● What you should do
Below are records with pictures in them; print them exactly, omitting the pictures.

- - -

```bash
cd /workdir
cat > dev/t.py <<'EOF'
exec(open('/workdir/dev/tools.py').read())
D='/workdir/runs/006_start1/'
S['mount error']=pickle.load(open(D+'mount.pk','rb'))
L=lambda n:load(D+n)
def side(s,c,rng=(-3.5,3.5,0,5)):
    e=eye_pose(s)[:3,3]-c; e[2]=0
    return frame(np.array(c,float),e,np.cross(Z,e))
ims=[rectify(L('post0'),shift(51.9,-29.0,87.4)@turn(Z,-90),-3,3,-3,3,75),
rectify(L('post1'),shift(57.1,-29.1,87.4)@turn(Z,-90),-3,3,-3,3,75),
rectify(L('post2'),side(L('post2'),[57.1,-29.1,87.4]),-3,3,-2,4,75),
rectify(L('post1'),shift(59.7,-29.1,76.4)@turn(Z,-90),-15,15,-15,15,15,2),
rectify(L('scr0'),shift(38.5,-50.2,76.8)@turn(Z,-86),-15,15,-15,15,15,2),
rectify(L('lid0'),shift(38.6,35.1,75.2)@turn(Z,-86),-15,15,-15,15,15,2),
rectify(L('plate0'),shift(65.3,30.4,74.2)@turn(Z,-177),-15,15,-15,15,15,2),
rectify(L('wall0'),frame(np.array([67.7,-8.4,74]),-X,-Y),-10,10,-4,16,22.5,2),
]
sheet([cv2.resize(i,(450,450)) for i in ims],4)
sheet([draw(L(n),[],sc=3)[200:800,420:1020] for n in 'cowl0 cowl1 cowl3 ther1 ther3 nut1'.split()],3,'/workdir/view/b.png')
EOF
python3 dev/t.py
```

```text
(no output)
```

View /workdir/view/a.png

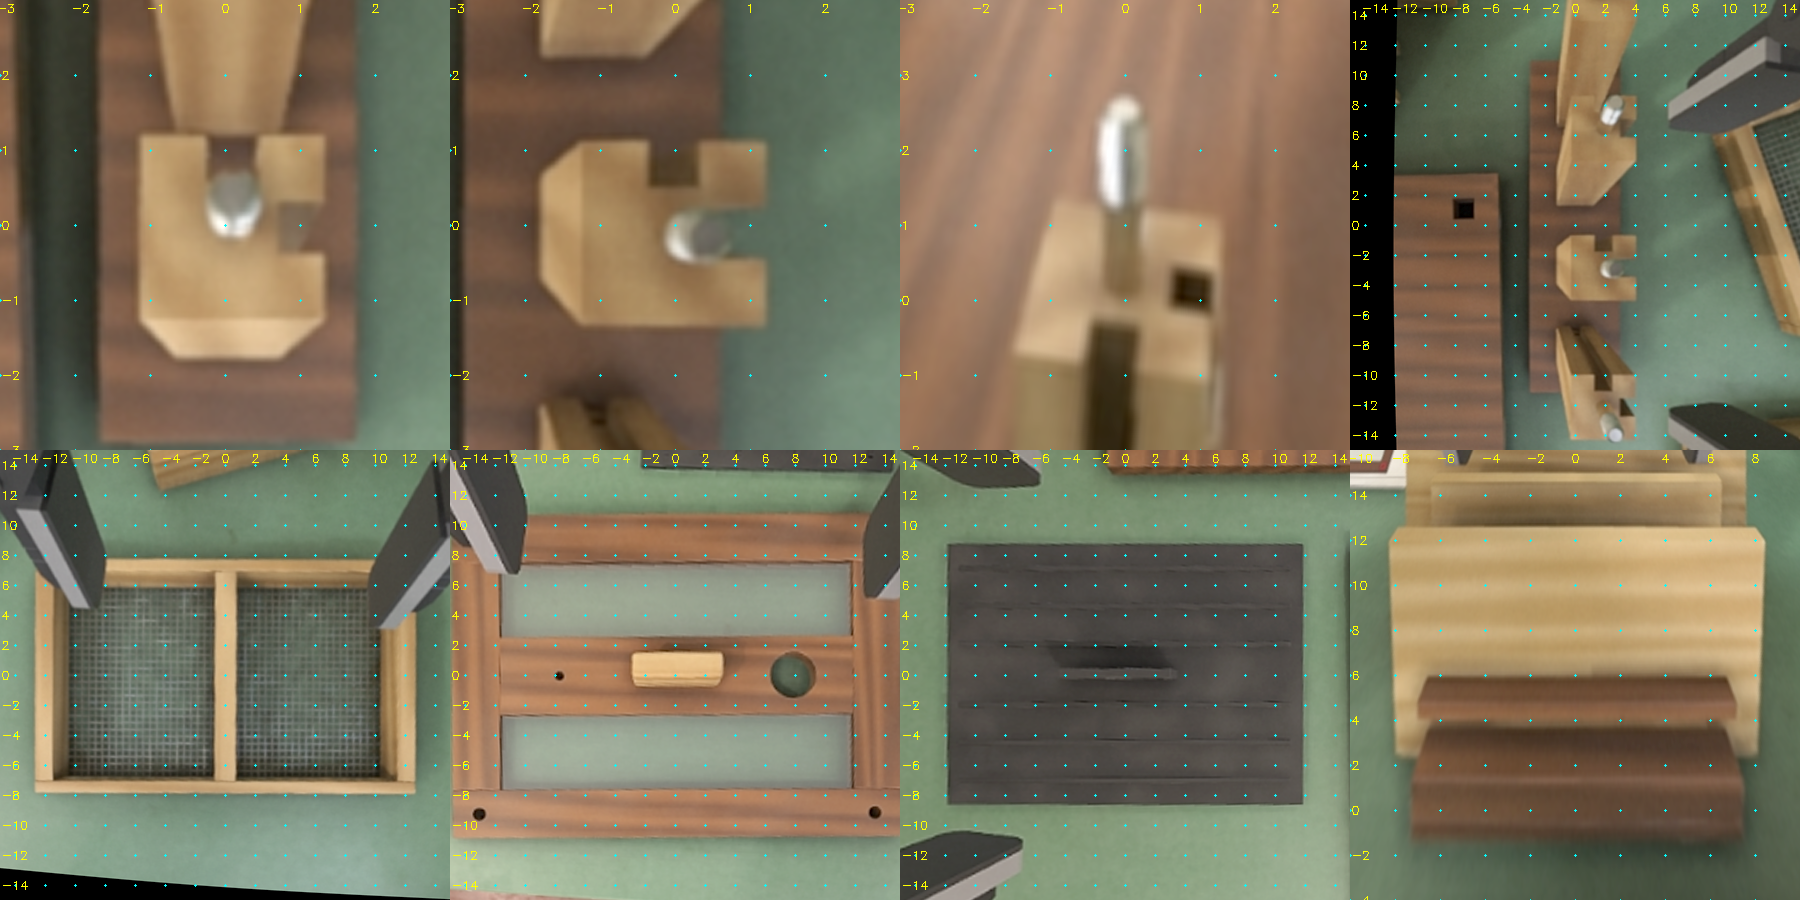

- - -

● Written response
```bash
cd /workdir
cat > dev/t.py <<'EOF'
exec(open('/workdir/dev/tools.py').read())
D='/workdir/runs/006_start1/'
S['mount error']=pickle.load(open(D+'mount.pk','rb'))
L=lambda n:load(D+n)
def side(s,c,rng=(-3.5,3.5,0,5)):
    e=eye_pose(s)[:3,3]-c; e[2]=0
    return frame(np.array(c,float),e,np.cross(Z,e))
ims=[rectify(L('post0'),shift(51.9,-29.0,87.4)@turn(Z,-90),-3,3,-3,3,75),
rectify(L('post1'),shift(57.1,-29.1,87.4)@turn(Z,-90),-3,3,-3,3,75),
rectify(L('post2'),side(L('post2'),[57.1,-29.1,87.4]),-3,3,-2,4,75),
rectify(L('post1'),shift(59.7,-29.1,76.4)@turn(Z,-90),-15,15,-15,15,15,2),
rectify(L('scr0'),shift(38.5,-50.2,76.8)@turn(Z,-86),-15,15,-15,15,15,2),
rectify(L('lid0'),shift(38.6,35.1,75.2)@turn(Z,-86),-15,15,-15,15,15,2),
rectify(L('plate0'),shift(65.3,30.4,74.2)@turn(Z,-177),-15,15,-15,15,15,2),
rectify(L('wall0'),frame(np.array([67.7,-8.4,74]),-X,-Y),-10,10,-4,16,22.5,2),
]
sheet([cv2.resize(i,(450,450)) for i in ims],4)
sheet([draw(L(n),[],sc=3)[200:800,420:1020] for n in 'cowl0 cowl1 cowl3 ther1 ther3 nut1'.split()],3,'/workdir/view/b.png')
EOF
python3 dev/t.py
```

```text
(no output)
```

View /workdir/view/a.png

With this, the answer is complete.